Bursting with pride

Total volume sales of English apples are up 40 per cent so far this season, and last week alone, sales were 70 per cent higher year-on-year. Sainsbury’s has put its considerable weight behind the English crop and for the last two weeks bought more than half of the volume sold, leaving competitors trailing in its wake.

Top-fruit buyer Neil Gibson reports sales of almost 700t of Cox in the last fortnight. In the week ending October 1, AC Neilsen data gave the chain a whopping 56 per cent of UK Cox sales. Cox sales at Sainsbury’s are tracking over 200 per cent year-on-year, according to the latest data available.

Gibson’s stated aim is to grow sales of English top fruit by 20 per cent over the course of this season. And as red dessert apple sales were 100 per cent higher year-on-year, even prior to the burst of in-store activity, the portents were good.

They are even better now that the Jamie Oliver effect has kicked in and Union Jack festooned Sainsbury’s top-fruit shelves build on his undoubted pulling power.

TV ads are being supported in-store by plentiful displays of English Cox, Conference, which is 100 per cent up year-on-year and Gala, which is for the first time a 42-day import-free zone. Braeburn, once it comes fully on stream, will also have a 100 per cent English run.

“The only way to block English all together was to go 100 per cent on Gala and Conference and this is the first year we have had the volume available to achieve that for a prolonged spell,” says Gibson. “We had three 100 per cent English lines last year and that has doubled in 2005.”

Sainsbury’s is going to great lengths to ensure that this campaign is characterised by consistent in-store displays and product knowledge. Merchandising teams visited each of the 428 stores in the JS chain on September 28-29 to implement the English block planogram and to put up the supporting point-of-sale material. On the same days, in a new cross-merchandising initiative, Cox polybag dollies were placed in a display adjacent to an aisle end of Taste the Difference sausages, to encourage shoppers to Try Something New Today and cook the recipe being knocked up by Jamie Oliver in the latest TV ad. The polybags were also on display in secondary space, on a “Produce Top 4” aisle-end alongside polybags of English Conference pears, as part of a two for £2 offer.

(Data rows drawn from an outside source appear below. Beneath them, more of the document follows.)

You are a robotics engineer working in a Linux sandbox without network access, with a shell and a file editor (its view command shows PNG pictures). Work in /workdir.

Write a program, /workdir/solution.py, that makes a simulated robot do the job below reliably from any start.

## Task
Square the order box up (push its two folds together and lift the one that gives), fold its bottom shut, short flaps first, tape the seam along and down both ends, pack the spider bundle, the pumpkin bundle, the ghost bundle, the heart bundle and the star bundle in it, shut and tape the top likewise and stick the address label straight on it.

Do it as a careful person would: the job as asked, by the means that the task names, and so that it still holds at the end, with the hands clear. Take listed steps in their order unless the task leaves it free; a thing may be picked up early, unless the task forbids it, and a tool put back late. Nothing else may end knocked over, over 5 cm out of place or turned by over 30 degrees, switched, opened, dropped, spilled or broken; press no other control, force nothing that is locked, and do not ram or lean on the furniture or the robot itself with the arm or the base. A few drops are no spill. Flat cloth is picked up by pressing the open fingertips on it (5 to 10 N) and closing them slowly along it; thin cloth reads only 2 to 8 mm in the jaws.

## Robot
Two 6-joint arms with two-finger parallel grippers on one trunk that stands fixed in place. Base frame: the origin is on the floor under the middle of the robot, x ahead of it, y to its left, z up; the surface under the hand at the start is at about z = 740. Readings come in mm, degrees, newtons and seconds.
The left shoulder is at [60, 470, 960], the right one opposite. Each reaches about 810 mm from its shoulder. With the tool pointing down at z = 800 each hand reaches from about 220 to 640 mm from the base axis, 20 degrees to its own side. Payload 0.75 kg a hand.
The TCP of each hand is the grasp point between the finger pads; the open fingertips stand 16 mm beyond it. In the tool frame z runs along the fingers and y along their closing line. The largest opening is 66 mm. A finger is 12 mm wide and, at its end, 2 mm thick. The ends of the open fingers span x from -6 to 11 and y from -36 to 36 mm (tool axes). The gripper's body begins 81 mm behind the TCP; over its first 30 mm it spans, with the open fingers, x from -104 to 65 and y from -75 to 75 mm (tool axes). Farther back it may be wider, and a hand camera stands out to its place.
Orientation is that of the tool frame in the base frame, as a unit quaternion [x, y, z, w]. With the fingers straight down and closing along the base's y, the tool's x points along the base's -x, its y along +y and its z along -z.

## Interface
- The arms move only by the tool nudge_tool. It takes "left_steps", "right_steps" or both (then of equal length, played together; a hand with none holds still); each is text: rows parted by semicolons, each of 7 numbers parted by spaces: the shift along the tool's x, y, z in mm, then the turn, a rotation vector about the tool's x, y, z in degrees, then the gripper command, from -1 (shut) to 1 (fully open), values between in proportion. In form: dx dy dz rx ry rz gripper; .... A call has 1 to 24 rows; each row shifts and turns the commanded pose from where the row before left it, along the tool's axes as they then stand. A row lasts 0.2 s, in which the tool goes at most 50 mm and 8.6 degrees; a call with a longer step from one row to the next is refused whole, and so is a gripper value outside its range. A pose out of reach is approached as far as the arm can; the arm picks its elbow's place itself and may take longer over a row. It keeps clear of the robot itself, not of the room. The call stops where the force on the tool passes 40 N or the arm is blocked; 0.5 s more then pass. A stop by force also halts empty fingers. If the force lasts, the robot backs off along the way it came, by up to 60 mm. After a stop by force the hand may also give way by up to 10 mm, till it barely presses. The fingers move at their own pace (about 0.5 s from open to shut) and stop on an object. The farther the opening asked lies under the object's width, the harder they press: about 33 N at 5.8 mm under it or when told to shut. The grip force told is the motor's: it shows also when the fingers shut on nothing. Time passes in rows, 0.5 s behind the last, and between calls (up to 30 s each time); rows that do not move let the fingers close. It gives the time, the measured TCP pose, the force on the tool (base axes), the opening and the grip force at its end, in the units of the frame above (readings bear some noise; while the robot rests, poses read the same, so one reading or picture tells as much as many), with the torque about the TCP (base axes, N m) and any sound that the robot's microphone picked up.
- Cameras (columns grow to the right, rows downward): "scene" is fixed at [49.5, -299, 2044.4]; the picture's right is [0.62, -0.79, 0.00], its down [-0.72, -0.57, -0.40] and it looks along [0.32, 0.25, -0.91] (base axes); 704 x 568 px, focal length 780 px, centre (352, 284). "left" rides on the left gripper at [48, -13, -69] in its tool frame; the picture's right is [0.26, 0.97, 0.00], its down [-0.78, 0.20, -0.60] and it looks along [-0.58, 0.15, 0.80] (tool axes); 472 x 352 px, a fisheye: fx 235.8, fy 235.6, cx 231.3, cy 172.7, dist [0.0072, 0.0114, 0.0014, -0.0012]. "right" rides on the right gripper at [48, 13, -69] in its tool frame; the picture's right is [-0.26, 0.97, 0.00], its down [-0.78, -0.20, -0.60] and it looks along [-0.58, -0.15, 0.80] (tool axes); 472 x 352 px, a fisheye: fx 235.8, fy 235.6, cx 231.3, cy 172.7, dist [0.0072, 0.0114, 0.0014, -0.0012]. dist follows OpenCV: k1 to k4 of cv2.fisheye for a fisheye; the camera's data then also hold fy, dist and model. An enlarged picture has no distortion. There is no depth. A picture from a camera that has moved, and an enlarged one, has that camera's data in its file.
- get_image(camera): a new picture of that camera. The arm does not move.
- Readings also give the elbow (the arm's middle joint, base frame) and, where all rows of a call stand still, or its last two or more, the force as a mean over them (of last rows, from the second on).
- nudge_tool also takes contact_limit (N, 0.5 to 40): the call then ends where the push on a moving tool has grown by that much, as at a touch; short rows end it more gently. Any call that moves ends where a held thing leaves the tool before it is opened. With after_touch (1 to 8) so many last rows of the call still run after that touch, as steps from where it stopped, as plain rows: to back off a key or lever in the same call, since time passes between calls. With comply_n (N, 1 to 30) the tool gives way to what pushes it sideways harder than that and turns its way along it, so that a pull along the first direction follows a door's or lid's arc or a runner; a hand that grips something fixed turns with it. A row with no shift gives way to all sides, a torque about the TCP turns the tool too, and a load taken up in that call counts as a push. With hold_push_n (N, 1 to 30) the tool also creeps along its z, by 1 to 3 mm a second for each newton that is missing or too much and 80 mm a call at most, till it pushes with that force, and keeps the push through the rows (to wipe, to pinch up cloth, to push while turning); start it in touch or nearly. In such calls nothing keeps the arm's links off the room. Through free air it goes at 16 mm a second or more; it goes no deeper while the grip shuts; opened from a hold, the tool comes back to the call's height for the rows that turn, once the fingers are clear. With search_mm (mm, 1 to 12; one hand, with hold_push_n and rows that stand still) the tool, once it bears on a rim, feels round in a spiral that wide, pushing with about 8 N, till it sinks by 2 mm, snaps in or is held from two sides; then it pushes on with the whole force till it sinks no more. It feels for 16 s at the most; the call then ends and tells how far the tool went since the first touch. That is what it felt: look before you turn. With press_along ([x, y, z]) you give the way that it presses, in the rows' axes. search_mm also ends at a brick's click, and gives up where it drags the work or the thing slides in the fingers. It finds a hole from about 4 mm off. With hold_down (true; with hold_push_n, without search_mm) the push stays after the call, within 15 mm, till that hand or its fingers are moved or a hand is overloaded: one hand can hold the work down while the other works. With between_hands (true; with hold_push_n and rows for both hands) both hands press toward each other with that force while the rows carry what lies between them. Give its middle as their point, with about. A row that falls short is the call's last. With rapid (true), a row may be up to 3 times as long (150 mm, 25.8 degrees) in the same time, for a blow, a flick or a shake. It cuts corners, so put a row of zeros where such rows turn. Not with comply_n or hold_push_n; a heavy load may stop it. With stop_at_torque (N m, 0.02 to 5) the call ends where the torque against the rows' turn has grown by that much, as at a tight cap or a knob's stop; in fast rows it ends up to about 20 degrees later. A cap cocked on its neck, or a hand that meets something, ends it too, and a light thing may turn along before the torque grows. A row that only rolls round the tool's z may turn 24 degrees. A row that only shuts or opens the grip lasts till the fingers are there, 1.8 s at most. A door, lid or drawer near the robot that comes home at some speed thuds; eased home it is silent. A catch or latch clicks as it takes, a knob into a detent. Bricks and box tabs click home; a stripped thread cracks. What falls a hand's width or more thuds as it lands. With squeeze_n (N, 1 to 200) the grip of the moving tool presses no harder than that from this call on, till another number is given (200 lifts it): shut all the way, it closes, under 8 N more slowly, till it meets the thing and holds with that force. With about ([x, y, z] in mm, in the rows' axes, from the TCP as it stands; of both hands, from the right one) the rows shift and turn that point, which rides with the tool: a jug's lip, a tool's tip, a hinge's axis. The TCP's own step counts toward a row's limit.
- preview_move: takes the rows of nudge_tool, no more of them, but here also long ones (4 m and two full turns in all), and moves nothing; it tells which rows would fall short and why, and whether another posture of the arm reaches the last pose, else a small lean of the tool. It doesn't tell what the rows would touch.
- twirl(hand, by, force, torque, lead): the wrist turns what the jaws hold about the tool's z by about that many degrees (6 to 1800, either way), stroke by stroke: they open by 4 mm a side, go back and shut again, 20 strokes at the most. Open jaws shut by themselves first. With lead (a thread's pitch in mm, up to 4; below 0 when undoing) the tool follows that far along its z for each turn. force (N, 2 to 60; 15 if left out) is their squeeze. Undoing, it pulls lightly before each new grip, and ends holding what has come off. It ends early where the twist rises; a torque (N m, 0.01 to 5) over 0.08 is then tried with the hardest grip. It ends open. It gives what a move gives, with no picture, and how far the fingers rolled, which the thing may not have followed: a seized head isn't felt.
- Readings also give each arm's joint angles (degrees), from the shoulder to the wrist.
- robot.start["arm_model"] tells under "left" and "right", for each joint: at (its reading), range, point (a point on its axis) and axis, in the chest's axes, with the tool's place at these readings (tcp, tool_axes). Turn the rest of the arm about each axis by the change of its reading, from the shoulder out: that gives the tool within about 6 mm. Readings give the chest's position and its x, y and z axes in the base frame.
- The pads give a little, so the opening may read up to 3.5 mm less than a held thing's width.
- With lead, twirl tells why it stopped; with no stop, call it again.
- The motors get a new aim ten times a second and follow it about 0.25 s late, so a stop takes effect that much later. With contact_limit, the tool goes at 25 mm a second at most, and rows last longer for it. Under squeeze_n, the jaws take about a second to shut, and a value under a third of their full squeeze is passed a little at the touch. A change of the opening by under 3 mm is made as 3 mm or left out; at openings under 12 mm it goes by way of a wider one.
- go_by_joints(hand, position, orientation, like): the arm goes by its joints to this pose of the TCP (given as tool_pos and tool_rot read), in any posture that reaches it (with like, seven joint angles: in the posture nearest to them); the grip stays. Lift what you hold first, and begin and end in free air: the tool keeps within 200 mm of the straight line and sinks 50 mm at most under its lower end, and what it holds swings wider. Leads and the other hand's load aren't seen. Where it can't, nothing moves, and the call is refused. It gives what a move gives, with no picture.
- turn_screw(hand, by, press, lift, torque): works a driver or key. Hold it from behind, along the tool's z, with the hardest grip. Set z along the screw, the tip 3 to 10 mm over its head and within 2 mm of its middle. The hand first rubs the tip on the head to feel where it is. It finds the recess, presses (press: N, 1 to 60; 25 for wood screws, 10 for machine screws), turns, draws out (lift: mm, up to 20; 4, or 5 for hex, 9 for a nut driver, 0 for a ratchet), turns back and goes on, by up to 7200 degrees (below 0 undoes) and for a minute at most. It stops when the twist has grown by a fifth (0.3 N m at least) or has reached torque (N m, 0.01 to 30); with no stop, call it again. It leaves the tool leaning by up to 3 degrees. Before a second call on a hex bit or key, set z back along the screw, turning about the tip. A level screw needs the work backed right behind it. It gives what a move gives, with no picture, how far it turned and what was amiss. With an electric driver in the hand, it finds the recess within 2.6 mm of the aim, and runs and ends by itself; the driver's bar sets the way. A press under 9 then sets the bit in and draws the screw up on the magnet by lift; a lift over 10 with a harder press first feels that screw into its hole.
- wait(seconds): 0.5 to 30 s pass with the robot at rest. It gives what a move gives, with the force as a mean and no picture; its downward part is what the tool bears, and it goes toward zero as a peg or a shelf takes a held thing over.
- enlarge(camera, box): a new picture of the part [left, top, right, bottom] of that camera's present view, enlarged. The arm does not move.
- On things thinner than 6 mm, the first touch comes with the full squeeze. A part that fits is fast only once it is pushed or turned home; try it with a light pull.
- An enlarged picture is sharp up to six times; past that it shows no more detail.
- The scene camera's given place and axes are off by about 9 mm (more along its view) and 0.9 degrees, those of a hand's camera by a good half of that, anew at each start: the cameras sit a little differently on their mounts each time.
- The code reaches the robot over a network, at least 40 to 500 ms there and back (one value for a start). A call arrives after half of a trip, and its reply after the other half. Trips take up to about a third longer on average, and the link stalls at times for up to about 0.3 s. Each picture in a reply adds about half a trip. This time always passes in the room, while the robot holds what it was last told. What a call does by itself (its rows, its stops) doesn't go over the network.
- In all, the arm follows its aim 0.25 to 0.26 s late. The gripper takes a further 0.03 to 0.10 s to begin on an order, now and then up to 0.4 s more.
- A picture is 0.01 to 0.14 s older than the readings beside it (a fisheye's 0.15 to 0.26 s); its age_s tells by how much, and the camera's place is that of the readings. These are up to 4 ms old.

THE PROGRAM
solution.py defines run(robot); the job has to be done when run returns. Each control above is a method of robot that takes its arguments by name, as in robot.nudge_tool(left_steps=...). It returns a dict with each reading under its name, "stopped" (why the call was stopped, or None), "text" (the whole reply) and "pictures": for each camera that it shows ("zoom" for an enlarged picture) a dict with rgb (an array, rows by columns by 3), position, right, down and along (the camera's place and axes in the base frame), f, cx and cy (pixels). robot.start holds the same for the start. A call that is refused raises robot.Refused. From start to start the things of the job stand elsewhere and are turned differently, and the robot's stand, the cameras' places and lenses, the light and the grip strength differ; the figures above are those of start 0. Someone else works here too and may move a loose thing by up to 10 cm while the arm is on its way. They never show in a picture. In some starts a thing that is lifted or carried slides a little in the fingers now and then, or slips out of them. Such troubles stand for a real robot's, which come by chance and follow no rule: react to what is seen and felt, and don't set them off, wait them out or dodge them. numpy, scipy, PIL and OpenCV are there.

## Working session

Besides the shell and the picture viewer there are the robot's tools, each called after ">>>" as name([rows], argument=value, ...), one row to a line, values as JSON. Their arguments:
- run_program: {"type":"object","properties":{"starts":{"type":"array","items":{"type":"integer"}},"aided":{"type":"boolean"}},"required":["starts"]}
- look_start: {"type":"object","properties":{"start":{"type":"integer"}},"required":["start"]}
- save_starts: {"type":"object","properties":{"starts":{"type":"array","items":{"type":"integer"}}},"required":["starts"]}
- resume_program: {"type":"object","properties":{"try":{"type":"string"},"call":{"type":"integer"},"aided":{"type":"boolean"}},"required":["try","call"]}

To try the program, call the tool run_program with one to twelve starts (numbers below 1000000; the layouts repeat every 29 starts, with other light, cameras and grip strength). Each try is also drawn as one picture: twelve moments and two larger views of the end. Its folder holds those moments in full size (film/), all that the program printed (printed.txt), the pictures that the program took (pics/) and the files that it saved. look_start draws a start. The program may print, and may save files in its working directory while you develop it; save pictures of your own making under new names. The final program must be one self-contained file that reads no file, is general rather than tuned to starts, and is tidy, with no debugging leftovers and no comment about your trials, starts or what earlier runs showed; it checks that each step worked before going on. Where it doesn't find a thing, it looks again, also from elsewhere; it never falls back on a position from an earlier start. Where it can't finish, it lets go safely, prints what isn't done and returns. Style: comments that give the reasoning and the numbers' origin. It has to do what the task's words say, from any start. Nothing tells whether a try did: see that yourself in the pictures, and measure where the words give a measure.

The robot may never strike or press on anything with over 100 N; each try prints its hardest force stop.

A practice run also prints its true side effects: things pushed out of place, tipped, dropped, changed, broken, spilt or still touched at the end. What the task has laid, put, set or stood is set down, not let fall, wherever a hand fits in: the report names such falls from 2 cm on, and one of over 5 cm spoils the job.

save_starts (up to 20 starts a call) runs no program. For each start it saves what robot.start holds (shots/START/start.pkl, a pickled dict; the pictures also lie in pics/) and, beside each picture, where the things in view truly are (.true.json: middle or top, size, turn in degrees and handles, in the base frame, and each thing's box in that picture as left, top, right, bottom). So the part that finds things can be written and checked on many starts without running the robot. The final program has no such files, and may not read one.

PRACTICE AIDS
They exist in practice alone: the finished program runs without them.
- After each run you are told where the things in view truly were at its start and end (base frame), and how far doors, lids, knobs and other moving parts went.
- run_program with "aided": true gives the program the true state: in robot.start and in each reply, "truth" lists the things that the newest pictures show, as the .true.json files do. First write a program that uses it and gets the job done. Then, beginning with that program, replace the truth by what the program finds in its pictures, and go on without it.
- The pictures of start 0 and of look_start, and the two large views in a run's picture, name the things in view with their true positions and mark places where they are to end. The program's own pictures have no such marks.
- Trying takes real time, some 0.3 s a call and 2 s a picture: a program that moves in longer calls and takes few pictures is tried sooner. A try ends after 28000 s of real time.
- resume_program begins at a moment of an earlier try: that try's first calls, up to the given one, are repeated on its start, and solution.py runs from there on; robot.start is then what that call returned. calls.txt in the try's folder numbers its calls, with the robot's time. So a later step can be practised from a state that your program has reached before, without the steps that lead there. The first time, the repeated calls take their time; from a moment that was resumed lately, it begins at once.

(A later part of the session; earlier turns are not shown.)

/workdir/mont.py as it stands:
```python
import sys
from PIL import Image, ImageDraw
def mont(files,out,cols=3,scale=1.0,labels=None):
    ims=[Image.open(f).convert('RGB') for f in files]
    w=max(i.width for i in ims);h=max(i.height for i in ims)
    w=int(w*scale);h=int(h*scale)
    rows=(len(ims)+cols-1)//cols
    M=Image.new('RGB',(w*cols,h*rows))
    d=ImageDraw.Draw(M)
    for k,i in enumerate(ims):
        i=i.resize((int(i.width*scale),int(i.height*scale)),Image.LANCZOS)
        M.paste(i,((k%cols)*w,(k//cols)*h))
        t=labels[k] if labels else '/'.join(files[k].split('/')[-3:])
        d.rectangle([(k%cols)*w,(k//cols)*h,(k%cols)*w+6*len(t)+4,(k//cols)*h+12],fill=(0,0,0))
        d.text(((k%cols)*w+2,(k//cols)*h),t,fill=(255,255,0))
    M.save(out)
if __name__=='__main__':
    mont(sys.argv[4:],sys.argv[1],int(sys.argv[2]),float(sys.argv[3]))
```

The generic planogram was designed around an average Sainsbury’s store size, but produce managers were instructed to increase the shelf-space given to English top fruit where they had capacity. Individuals and teams have been made responsible and accountable for each aspect of the merchandising activity and after two and four weeks, every one of the stores will be revisited, compliance checked and any missing or damaged pos replaced.

The merchandising teams will offer support to store managers throughout the run. And the ‘six-week period’ should perhaps be prefixed with “at least”, because the situation will be re-assessed at the end of the predetermined time frame. Whatever the decision in mid-November, Gibson has committed to maintain a strong English presence, alongside imported fruit, until March next year.

“We’re seeing a revolution in the English apple industry,” says Gibson. “We have plenty of fruit and it is of extremely high quality, and added to that, in-store compliance has been very good.”

Sainsbury’s has aimed a tongue-in-cheek “Non merci” at French apples, but the long-term goal involves growth of the whole category. “We feel that if we can get behind English at the beginning of the season, we can build some real momentum for the entire category. This helps every source, but we hope that customers who buy into the English range continue to buy English throughout the season,” adds Gibson.